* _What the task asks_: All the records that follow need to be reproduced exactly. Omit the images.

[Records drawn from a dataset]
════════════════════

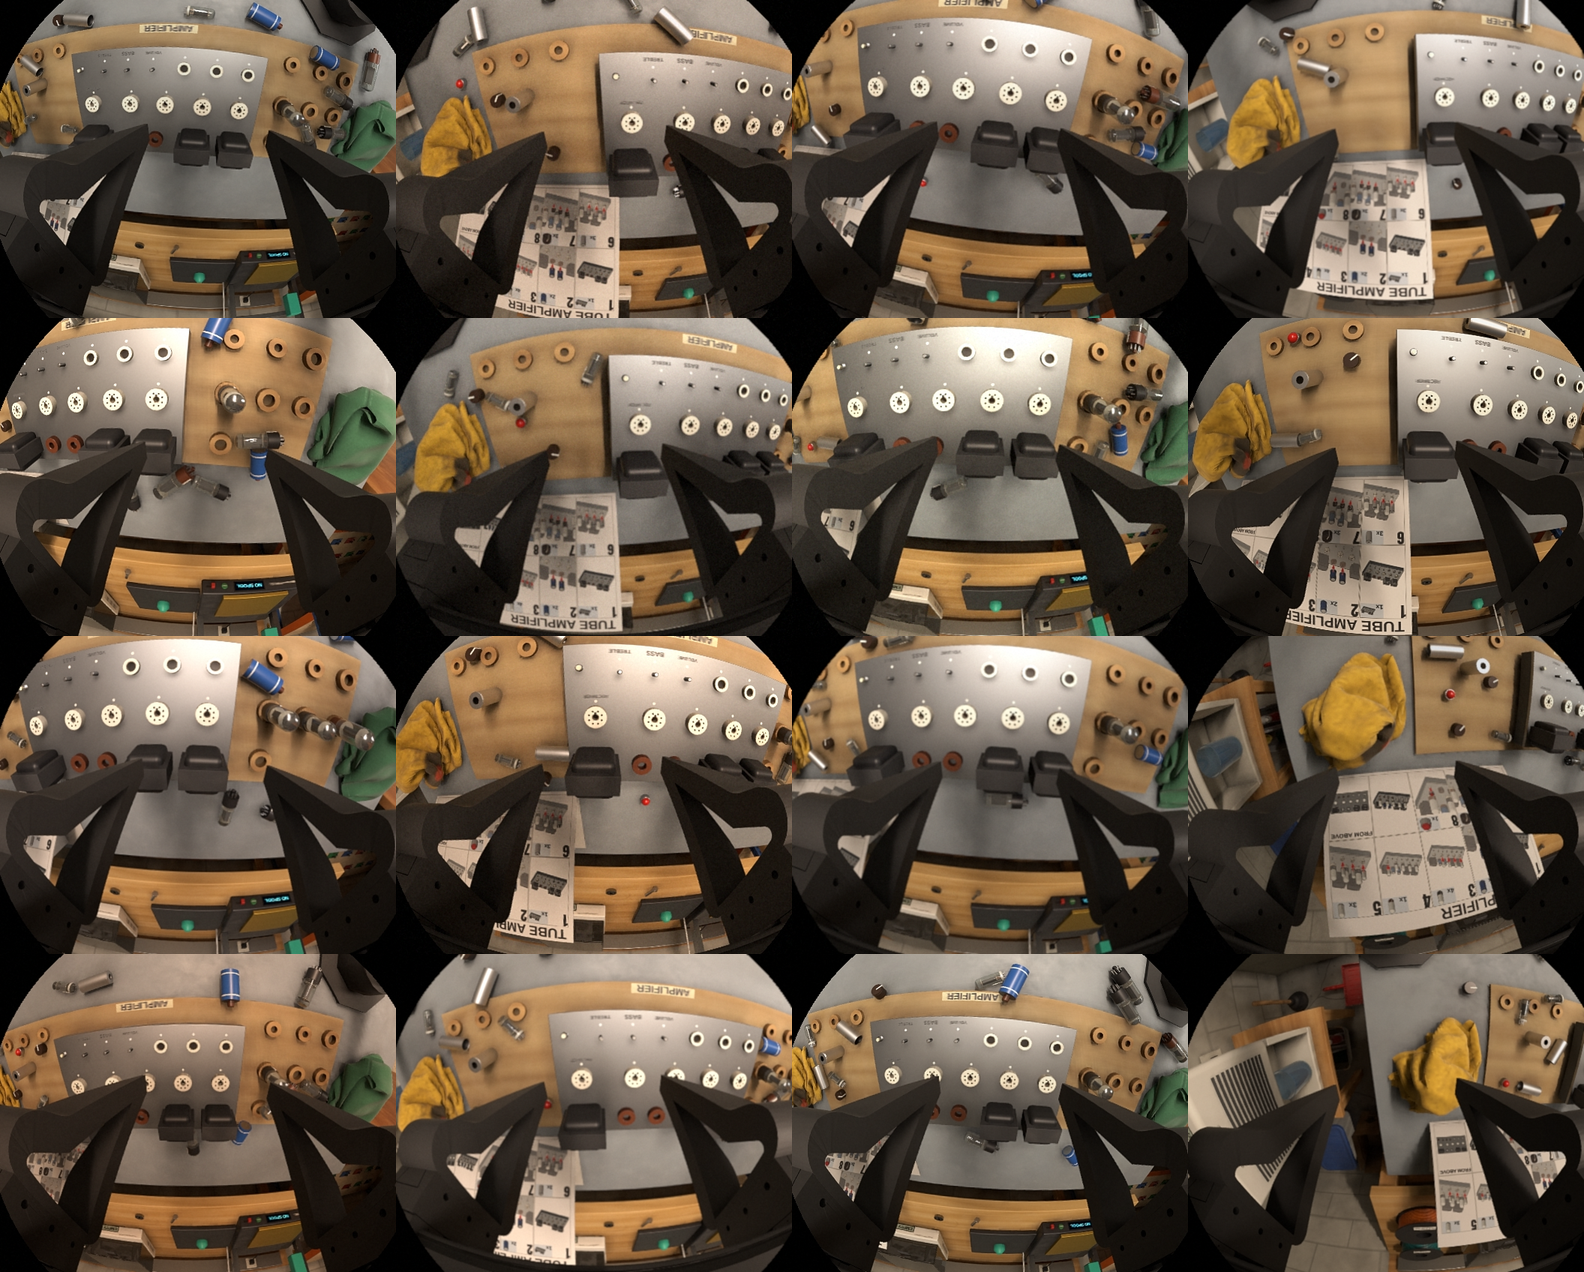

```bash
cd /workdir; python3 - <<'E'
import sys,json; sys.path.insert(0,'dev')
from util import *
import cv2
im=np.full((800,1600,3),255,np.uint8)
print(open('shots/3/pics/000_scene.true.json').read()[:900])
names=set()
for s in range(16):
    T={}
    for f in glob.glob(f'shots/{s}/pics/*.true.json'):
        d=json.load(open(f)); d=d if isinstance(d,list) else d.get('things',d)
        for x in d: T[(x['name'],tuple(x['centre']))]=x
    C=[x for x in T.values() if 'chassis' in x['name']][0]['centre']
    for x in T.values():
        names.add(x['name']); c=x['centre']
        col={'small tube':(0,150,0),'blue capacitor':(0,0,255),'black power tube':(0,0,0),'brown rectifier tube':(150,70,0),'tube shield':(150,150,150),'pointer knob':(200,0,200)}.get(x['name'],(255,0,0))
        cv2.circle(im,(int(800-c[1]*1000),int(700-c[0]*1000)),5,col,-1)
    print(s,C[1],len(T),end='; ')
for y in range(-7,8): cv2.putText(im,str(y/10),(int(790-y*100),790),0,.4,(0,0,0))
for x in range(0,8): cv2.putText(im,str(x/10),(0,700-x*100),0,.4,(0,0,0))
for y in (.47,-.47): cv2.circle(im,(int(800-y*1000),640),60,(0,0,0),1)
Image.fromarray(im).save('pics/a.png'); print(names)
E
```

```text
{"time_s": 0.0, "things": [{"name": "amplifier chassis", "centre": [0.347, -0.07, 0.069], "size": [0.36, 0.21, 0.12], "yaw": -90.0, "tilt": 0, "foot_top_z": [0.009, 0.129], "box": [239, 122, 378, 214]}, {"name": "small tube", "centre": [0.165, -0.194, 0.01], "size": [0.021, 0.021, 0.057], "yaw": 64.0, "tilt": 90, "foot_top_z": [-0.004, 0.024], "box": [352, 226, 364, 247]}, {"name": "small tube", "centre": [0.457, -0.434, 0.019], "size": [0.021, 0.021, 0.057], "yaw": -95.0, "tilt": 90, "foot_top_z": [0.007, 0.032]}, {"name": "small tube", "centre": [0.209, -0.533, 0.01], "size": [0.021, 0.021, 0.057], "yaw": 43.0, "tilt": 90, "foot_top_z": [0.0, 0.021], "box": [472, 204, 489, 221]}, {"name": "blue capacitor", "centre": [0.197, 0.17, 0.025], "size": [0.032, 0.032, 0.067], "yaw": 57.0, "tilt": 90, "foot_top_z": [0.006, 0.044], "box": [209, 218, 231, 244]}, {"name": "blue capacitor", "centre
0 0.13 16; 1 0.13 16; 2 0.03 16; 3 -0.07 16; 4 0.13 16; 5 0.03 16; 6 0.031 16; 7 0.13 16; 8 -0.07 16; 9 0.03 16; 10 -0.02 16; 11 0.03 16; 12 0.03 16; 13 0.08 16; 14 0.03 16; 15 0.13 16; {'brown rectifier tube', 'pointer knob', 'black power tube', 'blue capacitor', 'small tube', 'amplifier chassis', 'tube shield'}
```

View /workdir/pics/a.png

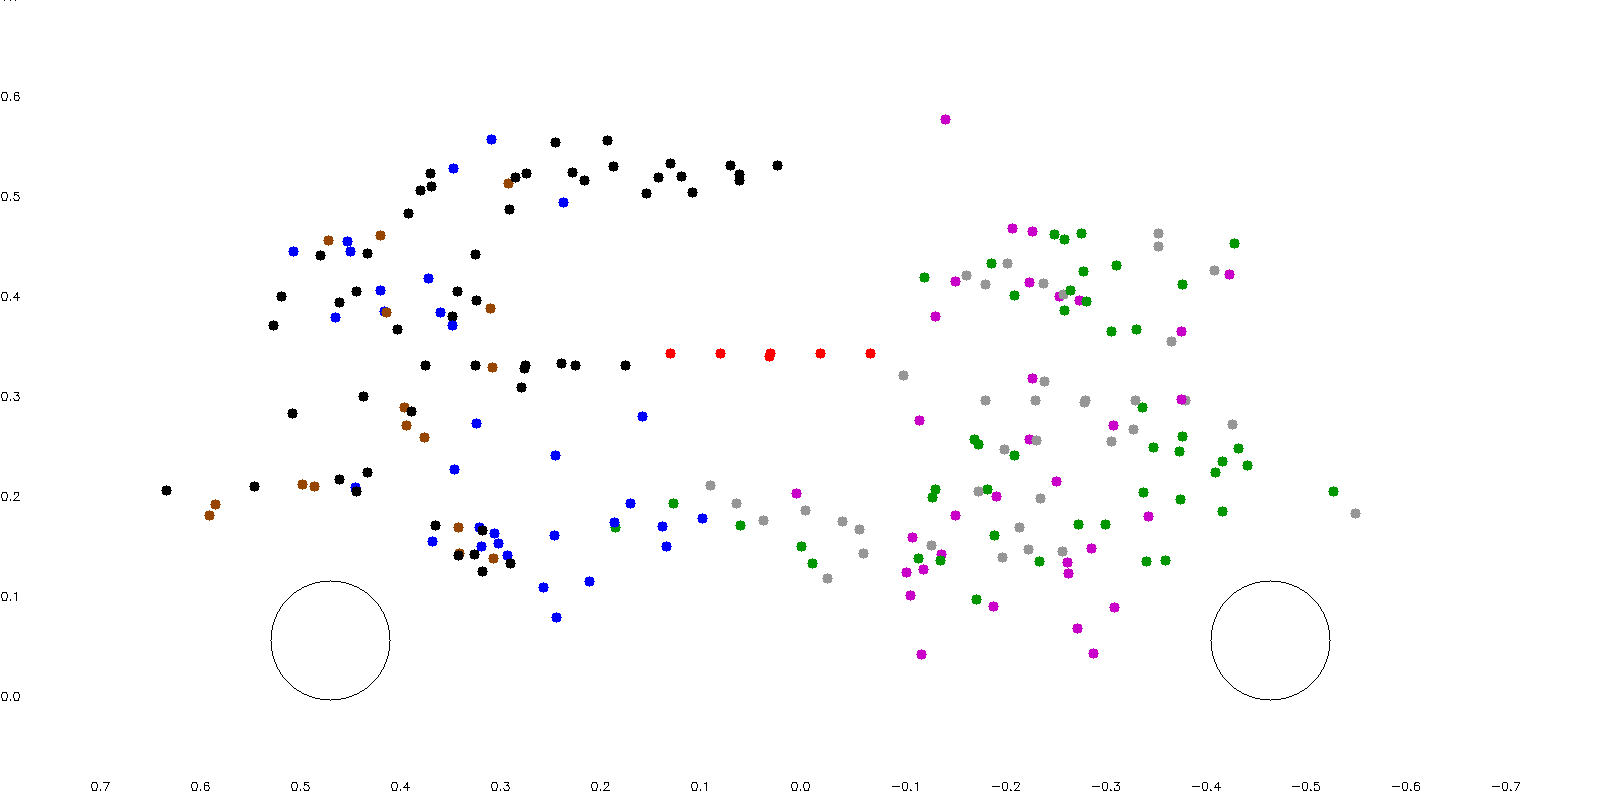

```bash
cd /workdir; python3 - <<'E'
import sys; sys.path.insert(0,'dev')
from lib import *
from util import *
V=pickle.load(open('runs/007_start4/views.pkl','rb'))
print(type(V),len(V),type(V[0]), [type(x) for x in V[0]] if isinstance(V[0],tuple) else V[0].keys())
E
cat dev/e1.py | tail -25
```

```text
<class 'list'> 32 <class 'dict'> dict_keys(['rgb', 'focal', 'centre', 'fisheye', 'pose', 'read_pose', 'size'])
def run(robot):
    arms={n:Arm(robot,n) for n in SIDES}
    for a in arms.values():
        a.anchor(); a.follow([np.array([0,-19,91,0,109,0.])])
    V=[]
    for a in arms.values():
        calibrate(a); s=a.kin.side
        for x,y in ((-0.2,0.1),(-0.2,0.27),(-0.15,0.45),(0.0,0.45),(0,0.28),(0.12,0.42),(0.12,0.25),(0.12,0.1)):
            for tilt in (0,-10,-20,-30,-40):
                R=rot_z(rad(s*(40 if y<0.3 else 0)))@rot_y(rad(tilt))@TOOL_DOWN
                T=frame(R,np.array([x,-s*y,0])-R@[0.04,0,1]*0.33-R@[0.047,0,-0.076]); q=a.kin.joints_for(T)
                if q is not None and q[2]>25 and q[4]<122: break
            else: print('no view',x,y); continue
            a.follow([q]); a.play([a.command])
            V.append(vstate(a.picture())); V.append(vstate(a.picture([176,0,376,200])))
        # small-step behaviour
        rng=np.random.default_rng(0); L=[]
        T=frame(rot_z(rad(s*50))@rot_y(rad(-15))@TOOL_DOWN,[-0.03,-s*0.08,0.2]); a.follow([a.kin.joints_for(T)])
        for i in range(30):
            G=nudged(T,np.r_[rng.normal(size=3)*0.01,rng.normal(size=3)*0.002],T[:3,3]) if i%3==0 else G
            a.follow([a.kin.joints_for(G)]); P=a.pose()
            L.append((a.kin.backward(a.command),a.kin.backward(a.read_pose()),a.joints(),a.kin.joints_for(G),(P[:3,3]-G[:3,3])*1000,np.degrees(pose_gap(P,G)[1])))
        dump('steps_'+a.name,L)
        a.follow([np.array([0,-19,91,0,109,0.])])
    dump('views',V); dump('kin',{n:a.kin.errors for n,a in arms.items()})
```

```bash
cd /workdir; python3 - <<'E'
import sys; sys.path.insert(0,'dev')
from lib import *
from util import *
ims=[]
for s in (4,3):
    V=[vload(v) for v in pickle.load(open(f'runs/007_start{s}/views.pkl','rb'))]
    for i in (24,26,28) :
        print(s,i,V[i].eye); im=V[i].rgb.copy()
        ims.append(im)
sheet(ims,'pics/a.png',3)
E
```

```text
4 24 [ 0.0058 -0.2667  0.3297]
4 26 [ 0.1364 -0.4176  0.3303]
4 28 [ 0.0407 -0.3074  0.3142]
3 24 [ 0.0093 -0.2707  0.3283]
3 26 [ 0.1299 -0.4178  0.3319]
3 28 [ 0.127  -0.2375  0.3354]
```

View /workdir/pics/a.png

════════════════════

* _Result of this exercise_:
```bash
cd /workdir; python3 - <<'E'
import sys,json; sys.path.insert(0,'dev')
from util import *
import cv2
im=np.full((800,1600,3),255,np.uint8)
print(open('shots/3/pics/000_scene.true.json').read()[:900])
names=set()
for s in range(16):
    T={}
    for f in glob.glob(f'shots/{s}/pics/*.true.json'):
        d=json.load(open(f)); d=d if isinstance(d,list) else d.get('things',d)
        for x in d: T[(x['name'],tuple(x['centre']))]=x
    C=[x for x in T.values() if 'chassis' in x['name']][0]['centre']
    for x in T.values():
        names.add(x['name']); c=x['centre']
        col={'small tube':(0,150,0),'blue capacitor':(0,0,255),'black power tube':(0,0,0),'brown rectifier tube':(150,70,0),'tube shield':(150,150,150),'pointer knob':(200,0,200)}.get(x['name'],(255,0,0))
        cv2.circle(im,(int(800-c[1]*1000),int(700-c[0]*1000)),5,col,-1)
    print(s,C[1],len(T),end='; ')
for y in range(-7,8): cv2.putText(im,str(y/10),(int(790-y*100),790),0,.4,(0,0,0))
for x in range(0,8): cv2.putText(im,str(x/10),(0,700-x*100),0,.4,(0,0,0))
for y in (.47,-.47): cv2.circle(im,(int(800-y*1000),640),60,(0,0,0),1)
Image.fromarray(im).save('pics/a.png'); print(names)
E
```

```text
{"time_s": 0.0, "things": [{"name": "amplifier chassis", "centre": [0.347, -0.07, 0.069], "size": [0.36, 0.21, 0.12], "yaw": -90.0, "tilt": 0, "foot_top_z": [0.009, 0.129], "box": [239, 122, 378, 214]}, {"name": "small tube", "centre": [0.165, -0.194, 0.01], "size": [0.021, 0.021, 0.057], "yaw": 64.0, "tilt": 90, "foot_top_z": [-0.004, 0.024], "box": [352, 226, 364, 247]}, {"name": "small tube", "centre": [0.457, -0.434, 0.019], "size": [0.021, 0.021, 0.057], "yaw": -95.0, "tilt": 90, "foot_top_z": [0.007, 0.032]}, {"name": "small tube", "centre": [0.209, -0.533, 0.01], "size": [0.021, 0.021, 0.057], "yaw": 43.0, "tilt": 90, "foot_top_z": [0.0, 0.021], "box": [472, 204, 489, 221]}, {"name": "blue capacitor", "centre": [0.197, 0.17, 0.025], "size": [0.032, 0.032, 0.067], "yaw": 57.0, "tilt": 90, "foot_top_z": [0.006, 0.044], "box": [209, 218, 231, 244]}, {"name": "blue capacitor", "centre
0 0.13 16; 1 0.13 16; 2 0.03 16; 3 -0.07 16; 4 0.13 16; 5 0.03 16; 6 0.031 16; 7 0.13 16; 8 -0.07 16; 9 0.03 16; 10 -0.02 16; 11 0.03 16; 12 0.03 16; 13 0.08 16; 14 0.03 16; 15 0.13 16; {'brown rectifier tube', 'pointer knob', 'black power tube', 'blue capacitor', 'small tube', 'amplifier chassis', 'tube shield'}
```

View /workdir/pics/a.png


```bash
cd /workdir; python3 - <<'E'
import sys; sys.path.insert(0,'dev')
from lib import *
from util import *
V=pickle.load(open('runs/007_start4/views.pkl','rb'))
print(type(V),len(V),type(V[0]), [type(x) for x in V[0]] if isinstance(V[0],tuple) else V[0].keys())
E
cat dev/e1.py | tail -25
```

```text
<class 'list'> 32 <class 'dict'> dict_keys(['rgb', 'focal', 'centre', 'fisheye', 'pose', 'read_pose', 'size'])
def run(robot):
    arms={n:Arm(robot,n) for n in SIDES}
    for a in arms.values():
        a.anchor(); a.follow([np.array([0,-19,91,0,109,0.])])
    V=[]
    for a in arms.values():
        calibrate(a); s=a.kin.side
        for x,y in ((-0.2,0.1),(-0.2,0.27),(-0.15,0.45),(0.0,0.45),(0,0.28),(0.12,0.42),(0.12,0.25),(0.12,0.1)):
            for tilt in (0,-10,-20,-30,-40):
                R=rot_z(rad(s*(40 if y<0.3 else 0)))@rot_y(rad(tilt))@TOOL_DOWN
                T=frame(R,np.array([x,-s*y,0])-R@[0.04,0,1]*0.33-R@[0.047,0,-0.076]); q=a.kin.joints_for(T)
                if q is not None and q[2]>25 and q[4]<122: break
            else: print('no view',x,y); continue
            a.follow([q]); a.play([a.command])
            V.append(vstate(a.picture())); V.append(vstate(a.picture([176,0,376,200])))
        # small-step behaviour
        rng=np.random.default_rng(0); L=[]
        T=frame(rot_z(rad(s*50))@rot_y(rad(-15))@TOOL_DOWN,[-0.03,-s*0.08,0.2]); a.follow([a.kin.joints_for(T)])
        for i in range(30):
            G=nudged(T,np.r_[rng.normal(size=3)*0.01,rng.normal(size=3)*0.002],T[:3,3]) if i%3==0 else G
            a.follow([a.kin.joints_for(G)]); P=a.pose()
            L.append((a.kin.backward(a.command),a.kin.backward(a.read_pose()),a.joints(),a.kin.joints_for(G),(P[:3,3]-G[:3,3])*1000,np.degrees(pose_gap(P,G)[1])))
        dump('steps_'+a.name,L)
        a.follow([np.array([0,-19,91,0,109,0.])])
    dump('views',V); dump('kin',{n:a.kin.errors for n,a in arms.items()})
```

```bash
cd /workdir; python3 - <<'E'
import sys; sys.path.insert(0,'dev')
from lib import *
from util import *
ims=[]
for s in (4,3):
    V=[vload(v) for v in pickle.load(open(f'runs/007_start{s}/views.pkl','rb'))]
    for i in (24,26,28) :
        print(s,i,V[i].eye); im=V[i].rgb.copy()
        ims.append(im)
sheet(ims,'pics/a.png',3)
E
```

```text
4 24 [ 0.0058 -0.2667  0.3297]
4 26 [ 0.1364 -0.4176  0.3303]
4 28 [ 0.0407 -0.3074  0.3142]
3 24 [ 0.0093 -0.2707  0.3283]
3 26 [ 0.1299 -0.4178  0.3319]
3 28 [ 0.127  -0.2375  0.3354]
```

View /workdir/pics/a.png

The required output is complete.